"I still have a lot of guilt over killing my mom."
That's the way Justin puts it.
I tell him, "You didn't kill her, she made that decision. She was dying. You just helped her be comfortable."
He's told me before that sugar coating it does not help.
Meanwhile, Oakley's mom is dying in a whirlwind of secrecy and tradition--people around the dying person always tries to be so strong and they say it is "for [that person]." So there is no crying. I think if no one cried near me when I was dying I'd feel as though they didn't care. On the other hand, when I was in the hospital to avoid death, perhaps if my visitors had cried in front of me I would have felt guilty, I would have felt responsible, I would have felt angry, I would have felt sad, I would have felt like I needed to do something to make them feel better.
No one knows how to let death happen, it seems.

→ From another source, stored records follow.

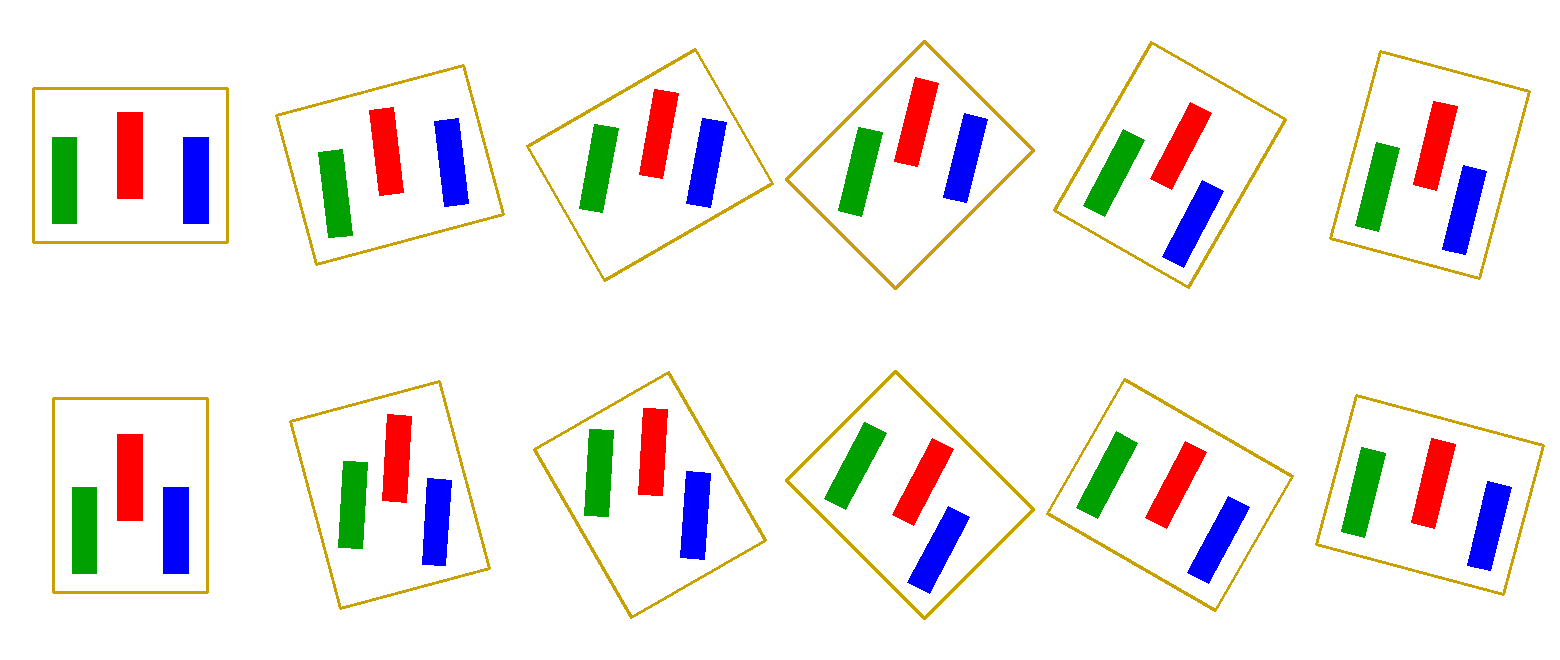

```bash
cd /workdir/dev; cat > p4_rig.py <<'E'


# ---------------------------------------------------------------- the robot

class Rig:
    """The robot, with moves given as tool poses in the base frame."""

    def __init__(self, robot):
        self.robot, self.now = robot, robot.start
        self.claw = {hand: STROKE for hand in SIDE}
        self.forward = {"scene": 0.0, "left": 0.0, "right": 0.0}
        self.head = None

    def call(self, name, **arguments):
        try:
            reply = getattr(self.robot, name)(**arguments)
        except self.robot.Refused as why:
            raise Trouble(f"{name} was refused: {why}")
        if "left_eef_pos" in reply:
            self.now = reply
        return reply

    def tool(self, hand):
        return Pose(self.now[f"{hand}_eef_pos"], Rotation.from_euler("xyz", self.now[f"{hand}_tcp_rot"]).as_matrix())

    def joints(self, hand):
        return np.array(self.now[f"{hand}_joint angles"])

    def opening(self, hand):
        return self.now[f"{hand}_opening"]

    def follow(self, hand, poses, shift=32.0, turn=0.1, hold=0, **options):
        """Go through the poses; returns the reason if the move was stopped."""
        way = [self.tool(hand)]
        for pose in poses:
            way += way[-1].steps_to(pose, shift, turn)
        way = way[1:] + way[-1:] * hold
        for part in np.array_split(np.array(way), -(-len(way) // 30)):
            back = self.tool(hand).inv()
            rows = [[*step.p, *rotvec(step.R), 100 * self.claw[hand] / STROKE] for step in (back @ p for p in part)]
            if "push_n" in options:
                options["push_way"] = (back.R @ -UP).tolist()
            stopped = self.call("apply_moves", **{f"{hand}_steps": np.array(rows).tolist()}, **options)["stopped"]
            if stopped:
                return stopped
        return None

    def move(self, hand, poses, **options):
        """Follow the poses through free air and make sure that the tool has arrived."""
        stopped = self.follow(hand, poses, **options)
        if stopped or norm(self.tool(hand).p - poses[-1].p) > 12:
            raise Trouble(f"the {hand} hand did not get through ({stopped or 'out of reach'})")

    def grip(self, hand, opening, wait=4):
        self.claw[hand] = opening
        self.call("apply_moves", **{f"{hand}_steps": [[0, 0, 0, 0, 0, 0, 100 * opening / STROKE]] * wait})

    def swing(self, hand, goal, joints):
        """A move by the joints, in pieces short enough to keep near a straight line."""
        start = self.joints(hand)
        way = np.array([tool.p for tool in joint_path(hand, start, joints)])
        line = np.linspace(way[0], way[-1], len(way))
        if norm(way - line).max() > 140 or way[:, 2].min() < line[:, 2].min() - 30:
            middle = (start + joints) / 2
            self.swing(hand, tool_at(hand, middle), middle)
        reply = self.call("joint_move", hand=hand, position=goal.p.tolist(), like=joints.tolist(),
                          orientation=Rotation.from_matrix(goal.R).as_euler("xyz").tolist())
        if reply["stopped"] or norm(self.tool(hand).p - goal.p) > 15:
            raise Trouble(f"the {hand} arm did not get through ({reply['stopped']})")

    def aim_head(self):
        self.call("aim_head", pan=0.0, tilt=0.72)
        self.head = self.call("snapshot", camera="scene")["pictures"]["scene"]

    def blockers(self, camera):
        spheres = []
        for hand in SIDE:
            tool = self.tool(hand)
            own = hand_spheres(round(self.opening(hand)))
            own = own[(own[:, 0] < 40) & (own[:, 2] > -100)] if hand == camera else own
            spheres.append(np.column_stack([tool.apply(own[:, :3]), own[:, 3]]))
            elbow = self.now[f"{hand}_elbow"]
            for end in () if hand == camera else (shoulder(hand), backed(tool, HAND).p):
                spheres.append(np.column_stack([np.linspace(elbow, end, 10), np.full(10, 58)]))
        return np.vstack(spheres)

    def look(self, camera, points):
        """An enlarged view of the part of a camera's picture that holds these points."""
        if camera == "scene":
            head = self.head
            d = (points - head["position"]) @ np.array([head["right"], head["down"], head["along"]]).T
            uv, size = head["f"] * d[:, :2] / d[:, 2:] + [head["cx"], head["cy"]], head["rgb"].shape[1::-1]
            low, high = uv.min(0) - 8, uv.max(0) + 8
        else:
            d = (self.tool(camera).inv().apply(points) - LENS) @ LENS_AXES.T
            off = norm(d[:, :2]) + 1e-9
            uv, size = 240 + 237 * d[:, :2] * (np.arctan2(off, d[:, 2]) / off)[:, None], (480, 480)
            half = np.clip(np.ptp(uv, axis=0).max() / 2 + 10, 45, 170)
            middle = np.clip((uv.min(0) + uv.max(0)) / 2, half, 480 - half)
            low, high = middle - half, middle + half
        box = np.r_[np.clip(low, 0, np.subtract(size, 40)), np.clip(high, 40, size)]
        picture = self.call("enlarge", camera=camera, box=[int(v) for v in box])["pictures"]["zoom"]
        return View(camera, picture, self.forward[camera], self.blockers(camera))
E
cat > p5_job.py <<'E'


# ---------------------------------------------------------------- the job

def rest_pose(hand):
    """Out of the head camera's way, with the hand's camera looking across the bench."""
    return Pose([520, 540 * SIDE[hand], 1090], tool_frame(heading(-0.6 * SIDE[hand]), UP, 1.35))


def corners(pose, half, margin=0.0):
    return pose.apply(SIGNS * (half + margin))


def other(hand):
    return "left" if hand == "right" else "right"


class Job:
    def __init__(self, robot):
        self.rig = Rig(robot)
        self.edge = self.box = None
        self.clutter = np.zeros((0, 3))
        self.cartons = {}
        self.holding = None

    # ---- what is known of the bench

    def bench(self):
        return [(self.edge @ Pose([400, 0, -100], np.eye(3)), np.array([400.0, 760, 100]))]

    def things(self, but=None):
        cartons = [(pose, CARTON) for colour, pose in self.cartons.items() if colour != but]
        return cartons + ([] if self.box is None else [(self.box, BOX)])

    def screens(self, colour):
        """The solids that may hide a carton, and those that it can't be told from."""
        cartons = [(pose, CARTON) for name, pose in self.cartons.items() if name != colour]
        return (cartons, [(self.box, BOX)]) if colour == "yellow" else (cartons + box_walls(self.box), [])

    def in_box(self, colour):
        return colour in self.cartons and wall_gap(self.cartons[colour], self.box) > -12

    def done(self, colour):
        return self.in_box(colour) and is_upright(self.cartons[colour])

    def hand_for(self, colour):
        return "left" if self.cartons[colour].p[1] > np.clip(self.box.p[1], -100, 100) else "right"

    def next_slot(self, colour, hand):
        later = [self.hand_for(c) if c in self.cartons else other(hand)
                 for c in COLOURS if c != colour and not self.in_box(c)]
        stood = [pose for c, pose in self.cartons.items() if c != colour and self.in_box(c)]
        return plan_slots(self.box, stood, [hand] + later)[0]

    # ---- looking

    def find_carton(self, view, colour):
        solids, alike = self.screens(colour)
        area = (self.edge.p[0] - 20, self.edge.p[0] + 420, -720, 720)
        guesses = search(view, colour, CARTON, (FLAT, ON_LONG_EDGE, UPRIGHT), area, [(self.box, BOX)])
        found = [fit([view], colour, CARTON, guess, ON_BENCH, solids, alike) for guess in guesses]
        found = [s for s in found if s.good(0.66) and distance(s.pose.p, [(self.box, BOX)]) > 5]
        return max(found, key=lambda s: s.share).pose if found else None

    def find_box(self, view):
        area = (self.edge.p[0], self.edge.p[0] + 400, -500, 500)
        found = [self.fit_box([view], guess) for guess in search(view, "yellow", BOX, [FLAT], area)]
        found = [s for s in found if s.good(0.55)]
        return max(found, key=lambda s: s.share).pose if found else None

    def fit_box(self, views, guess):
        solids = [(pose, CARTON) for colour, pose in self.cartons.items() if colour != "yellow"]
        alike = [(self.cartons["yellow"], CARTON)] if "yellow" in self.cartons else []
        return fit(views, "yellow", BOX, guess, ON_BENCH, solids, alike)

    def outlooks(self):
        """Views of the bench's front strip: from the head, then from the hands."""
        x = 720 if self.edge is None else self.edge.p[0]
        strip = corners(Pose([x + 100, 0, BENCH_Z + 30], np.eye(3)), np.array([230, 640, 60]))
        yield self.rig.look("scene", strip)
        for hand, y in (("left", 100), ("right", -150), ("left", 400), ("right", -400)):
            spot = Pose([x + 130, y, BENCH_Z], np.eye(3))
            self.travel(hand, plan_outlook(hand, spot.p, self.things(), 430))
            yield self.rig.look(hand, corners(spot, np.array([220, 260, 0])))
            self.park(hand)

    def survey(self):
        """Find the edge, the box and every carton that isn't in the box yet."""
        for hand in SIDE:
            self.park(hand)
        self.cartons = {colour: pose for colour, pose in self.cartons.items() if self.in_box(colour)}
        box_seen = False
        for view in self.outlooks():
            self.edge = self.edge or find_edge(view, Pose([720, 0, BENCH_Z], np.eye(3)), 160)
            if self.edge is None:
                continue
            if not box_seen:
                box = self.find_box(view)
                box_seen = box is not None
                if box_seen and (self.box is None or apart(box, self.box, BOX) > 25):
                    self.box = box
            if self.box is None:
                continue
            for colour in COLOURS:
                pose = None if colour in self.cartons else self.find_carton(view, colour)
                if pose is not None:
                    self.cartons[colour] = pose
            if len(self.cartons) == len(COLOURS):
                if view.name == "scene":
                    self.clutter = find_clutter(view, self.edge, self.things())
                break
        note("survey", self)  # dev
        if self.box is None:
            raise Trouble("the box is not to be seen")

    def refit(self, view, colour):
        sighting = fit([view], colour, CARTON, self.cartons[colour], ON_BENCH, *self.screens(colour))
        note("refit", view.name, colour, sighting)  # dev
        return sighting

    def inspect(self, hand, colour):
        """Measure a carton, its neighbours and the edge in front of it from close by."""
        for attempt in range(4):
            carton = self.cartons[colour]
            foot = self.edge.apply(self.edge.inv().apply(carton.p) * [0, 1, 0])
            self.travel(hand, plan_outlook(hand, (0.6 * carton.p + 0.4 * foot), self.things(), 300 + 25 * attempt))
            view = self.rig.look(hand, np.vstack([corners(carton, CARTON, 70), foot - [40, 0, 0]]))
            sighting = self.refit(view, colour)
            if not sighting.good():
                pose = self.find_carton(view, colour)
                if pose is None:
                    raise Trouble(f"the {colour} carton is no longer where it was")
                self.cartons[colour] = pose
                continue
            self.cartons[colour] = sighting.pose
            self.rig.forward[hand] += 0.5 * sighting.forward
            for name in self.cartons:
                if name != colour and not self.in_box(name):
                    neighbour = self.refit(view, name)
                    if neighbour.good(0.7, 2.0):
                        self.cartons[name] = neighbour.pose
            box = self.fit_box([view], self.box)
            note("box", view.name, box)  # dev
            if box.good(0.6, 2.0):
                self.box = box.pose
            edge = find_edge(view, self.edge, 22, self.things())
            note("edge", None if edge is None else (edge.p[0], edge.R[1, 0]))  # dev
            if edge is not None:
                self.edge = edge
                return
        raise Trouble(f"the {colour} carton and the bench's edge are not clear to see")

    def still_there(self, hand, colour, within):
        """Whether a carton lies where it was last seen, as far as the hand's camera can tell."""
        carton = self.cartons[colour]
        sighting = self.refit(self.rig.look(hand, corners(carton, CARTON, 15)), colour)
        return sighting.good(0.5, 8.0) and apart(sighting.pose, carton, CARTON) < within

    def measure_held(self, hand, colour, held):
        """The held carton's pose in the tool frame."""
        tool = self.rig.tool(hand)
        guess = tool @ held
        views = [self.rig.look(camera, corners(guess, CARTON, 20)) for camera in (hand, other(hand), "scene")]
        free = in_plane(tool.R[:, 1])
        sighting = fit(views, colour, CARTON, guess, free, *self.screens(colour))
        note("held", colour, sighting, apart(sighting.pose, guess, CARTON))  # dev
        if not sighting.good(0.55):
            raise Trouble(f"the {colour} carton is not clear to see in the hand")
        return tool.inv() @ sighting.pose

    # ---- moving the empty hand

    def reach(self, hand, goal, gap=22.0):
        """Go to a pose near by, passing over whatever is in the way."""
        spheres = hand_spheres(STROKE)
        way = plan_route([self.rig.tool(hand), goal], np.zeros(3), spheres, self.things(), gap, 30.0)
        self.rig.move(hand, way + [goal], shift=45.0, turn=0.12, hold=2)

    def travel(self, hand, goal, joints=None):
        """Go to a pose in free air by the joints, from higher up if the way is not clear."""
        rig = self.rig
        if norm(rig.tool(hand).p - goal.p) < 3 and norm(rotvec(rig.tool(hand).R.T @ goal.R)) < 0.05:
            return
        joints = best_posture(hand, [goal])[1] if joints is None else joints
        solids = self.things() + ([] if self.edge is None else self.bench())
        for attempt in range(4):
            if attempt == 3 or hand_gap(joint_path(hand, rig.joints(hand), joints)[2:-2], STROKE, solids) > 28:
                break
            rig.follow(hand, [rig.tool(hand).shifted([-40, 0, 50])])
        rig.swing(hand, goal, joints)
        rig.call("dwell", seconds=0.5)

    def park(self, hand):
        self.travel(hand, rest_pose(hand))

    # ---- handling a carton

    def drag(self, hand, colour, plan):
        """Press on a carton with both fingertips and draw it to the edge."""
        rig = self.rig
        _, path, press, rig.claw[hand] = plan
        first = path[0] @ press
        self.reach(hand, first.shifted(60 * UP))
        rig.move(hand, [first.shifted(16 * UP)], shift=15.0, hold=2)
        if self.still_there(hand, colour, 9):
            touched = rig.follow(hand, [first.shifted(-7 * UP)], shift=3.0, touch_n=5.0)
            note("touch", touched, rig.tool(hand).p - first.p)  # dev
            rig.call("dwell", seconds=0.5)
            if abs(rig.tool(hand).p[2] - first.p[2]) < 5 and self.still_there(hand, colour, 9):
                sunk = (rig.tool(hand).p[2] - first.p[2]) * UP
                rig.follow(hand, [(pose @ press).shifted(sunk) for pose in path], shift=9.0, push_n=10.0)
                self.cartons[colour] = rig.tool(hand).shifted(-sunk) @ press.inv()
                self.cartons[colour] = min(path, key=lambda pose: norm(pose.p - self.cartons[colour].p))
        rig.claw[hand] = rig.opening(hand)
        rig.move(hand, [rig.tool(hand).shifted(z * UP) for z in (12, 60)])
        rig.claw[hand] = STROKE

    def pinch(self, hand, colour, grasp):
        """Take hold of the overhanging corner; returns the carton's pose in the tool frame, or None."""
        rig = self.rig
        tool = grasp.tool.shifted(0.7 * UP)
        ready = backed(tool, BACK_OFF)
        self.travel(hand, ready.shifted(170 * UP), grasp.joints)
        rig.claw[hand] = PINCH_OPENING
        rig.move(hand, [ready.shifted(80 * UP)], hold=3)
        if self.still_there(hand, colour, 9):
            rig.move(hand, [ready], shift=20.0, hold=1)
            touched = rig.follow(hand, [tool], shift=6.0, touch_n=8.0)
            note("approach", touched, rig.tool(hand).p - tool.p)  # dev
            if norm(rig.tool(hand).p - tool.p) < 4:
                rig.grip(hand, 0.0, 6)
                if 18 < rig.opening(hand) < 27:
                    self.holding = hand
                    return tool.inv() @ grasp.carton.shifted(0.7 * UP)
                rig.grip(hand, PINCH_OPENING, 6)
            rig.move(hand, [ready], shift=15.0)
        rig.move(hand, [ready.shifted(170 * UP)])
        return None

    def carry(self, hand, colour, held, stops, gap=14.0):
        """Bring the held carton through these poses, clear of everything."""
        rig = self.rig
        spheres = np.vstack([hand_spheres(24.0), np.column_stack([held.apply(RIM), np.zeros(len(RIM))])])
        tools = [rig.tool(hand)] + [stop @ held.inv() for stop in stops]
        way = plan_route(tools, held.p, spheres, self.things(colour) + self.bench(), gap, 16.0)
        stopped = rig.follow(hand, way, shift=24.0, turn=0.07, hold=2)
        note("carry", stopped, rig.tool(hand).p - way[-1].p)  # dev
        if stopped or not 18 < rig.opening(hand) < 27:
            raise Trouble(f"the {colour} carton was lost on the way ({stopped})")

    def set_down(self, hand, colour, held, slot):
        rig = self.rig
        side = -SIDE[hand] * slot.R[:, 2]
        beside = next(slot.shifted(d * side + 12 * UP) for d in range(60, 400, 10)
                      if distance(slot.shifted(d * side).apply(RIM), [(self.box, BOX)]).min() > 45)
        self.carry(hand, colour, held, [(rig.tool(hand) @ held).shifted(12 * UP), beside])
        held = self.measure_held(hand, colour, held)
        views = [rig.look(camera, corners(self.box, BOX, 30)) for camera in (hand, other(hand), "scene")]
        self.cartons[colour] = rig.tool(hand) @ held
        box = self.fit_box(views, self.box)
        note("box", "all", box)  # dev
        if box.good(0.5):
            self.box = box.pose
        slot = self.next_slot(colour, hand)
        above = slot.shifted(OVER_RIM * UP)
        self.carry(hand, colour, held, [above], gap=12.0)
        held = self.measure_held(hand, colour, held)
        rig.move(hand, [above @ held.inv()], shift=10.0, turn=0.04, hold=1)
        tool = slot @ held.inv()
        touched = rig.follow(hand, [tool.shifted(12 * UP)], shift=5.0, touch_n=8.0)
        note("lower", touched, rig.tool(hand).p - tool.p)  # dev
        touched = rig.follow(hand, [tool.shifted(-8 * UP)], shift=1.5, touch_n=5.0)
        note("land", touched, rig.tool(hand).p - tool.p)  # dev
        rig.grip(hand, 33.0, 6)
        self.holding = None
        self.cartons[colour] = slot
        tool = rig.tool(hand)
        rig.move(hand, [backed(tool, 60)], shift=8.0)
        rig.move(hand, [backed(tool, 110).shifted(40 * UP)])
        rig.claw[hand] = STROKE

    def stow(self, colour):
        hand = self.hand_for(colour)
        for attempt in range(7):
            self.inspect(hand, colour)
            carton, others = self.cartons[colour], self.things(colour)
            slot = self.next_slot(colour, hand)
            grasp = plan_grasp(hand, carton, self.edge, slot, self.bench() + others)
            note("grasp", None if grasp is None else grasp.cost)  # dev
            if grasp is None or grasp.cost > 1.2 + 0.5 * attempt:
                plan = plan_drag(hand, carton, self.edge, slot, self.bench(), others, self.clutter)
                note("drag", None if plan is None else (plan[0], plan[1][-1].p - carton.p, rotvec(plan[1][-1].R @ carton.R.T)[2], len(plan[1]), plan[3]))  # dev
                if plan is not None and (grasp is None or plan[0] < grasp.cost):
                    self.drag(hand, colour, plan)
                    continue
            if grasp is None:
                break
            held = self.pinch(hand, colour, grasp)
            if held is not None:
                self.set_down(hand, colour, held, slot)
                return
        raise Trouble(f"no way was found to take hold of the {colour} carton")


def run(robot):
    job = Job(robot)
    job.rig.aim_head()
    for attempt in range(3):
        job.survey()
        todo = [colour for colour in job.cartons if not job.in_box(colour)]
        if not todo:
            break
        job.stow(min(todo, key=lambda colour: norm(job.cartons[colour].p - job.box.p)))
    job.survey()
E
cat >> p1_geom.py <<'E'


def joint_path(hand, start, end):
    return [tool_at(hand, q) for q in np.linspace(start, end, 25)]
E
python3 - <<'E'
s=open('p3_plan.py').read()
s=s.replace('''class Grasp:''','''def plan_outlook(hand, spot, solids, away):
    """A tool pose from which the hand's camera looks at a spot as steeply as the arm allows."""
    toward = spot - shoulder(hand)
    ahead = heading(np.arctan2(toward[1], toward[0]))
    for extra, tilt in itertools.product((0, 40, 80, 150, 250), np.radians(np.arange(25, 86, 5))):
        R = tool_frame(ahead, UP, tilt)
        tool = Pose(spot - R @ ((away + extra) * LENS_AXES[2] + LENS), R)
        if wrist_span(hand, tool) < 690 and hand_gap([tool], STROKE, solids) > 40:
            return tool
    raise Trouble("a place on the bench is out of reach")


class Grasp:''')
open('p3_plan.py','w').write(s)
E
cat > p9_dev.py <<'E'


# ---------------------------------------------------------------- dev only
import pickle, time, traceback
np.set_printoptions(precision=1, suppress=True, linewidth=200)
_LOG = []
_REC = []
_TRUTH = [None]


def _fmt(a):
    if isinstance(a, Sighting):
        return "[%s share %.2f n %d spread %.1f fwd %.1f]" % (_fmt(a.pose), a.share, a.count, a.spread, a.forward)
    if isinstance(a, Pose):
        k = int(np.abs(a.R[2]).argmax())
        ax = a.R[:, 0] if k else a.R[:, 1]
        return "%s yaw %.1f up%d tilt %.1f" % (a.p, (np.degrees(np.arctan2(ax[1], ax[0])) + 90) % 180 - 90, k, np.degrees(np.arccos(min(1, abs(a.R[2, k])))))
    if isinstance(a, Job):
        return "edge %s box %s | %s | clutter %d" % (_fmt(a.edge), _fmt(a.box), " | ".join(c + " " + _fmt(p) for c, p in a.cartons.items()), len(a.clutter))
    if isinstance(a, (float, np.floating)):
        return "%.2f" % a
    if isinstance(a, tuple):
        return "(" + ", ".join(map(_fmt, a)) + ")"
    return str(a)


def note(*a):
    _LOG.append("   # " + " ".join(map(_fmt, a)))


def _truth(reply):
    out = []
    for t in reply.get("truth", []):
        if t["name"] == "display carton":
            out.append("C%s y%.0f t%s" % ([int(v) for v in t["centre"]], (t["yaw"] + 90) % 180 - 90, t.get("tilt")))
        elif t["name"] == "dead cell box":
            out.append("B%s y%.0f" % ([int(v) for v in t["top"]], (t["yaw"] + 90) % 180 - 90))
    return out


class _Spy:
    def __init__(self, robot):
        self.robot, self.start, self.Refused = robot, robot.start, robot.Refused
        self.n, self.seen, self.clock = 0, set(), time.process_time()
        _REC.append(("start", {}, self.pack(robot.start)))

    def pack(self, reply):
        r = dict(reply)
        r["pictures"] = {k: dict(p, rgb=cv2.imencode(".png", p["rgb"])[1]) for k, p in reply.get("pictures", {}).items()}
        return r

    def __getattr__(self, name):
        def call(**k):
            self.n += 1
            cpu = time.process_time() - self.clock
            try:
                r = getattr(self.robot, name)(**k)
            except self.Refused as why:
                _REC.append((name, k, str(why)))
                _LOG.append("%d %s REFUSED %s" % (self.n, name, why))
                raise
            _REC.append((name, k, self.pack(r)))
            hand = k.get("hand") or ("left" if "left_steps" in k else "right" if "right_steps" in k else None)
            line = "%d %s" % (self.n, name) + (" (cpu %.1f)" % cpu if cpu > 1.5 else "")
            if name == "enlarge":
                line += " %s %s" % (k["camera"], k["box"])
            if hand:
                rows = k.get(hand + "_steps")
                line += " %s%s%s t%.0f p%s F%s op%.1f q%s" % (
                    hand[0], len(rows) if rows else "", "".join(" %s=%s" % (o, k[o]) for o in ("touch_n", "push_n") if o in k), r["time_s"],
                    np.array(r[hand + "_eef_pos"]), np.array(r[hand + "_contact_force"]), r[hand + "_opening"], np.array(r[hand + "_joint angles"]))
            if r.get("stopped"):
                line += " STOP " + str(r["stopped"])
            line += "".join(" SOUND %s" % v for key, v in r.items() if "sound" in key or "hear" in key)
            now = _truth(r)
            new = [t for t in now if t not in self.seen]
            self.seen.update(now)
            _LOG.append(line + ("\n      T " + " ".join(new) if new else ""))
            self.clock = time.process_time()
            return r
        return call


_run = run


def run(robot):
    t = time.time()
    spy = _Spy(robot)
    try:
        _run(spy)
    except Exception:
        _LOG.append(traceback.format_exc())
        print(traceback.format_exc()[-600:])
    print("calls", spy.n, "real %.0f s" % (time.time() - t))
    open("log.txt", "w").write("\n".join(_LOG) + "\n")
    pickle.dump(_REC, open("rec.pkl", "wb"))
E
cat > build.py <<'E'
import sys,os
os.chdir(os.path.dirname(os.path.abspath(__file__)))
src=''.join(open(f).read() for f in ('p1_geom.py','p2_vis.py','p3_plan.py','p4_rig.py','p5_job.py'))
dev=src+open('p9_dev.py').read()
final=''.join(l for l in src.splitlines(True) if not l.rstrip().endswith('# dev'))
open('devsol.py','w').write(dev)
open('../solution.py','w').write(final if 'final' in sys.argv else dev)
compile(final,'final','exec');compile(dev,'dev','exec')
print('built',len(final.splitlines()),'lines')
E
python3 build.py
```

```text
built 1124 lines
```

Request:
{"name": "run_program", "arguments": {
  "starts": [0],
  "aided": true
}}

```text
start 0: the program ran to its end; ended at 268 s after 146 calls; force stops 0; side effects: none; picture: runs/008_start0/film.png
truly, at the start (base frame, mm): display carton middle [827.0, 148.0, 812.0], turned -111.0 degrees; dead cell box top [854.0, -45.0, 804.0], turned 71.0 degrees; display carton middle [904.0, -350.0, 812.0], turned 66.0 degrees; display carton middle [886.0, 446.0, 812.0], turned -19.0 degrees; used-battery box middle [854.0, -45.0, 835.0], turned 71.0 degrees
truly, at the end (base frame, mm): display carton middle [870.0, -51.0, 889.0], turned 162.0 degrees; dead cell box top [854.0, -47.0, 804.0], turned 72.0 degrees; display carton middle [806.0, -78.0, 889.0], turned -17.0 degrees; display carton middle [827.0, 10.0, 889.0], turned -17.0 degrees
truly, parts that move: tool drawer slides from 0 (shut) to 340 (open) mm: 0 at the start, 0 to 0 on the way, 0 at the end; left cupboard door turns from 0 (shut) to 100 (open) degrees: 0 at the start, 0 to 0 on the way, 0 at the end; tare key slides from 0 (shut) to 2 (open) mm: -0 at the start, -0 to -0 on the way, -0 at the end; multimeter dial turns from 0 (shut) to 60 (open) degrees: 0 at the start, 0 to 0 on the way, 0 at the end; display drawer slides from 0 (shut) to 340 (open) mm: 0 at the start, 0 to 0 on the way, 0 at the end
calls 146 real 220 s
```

I have always been a proponent of euthanasia and assisted-suicide. I think people should be allowed to die with dignity. I think when life becomes too much of a burden to continue, when there is no "sweetness of life" left, or so little that the torture or pain of being alive outweighs the good moments, it is time to stop the suffering.
But maybe I am wrong--though it is just my opinion. No judgement.
However, now, when I think about Justin's feeling of "guilt for killing my mom" I wonder about the results of euthanasia and assisted suicide or DNRs. Do they hurt the family more than they help the family?
Perhaps the progress of medicine has gone to far. Perhaps it was best when the survival of the fittest wasn't intervened with by plastic and metal and tubes and mixtures and electricity and pumps.
Perhaps it was better when people just died because that's what they were supposed to do, because they'd reached their time.
Perhaps all we ever should have invented were painkillers.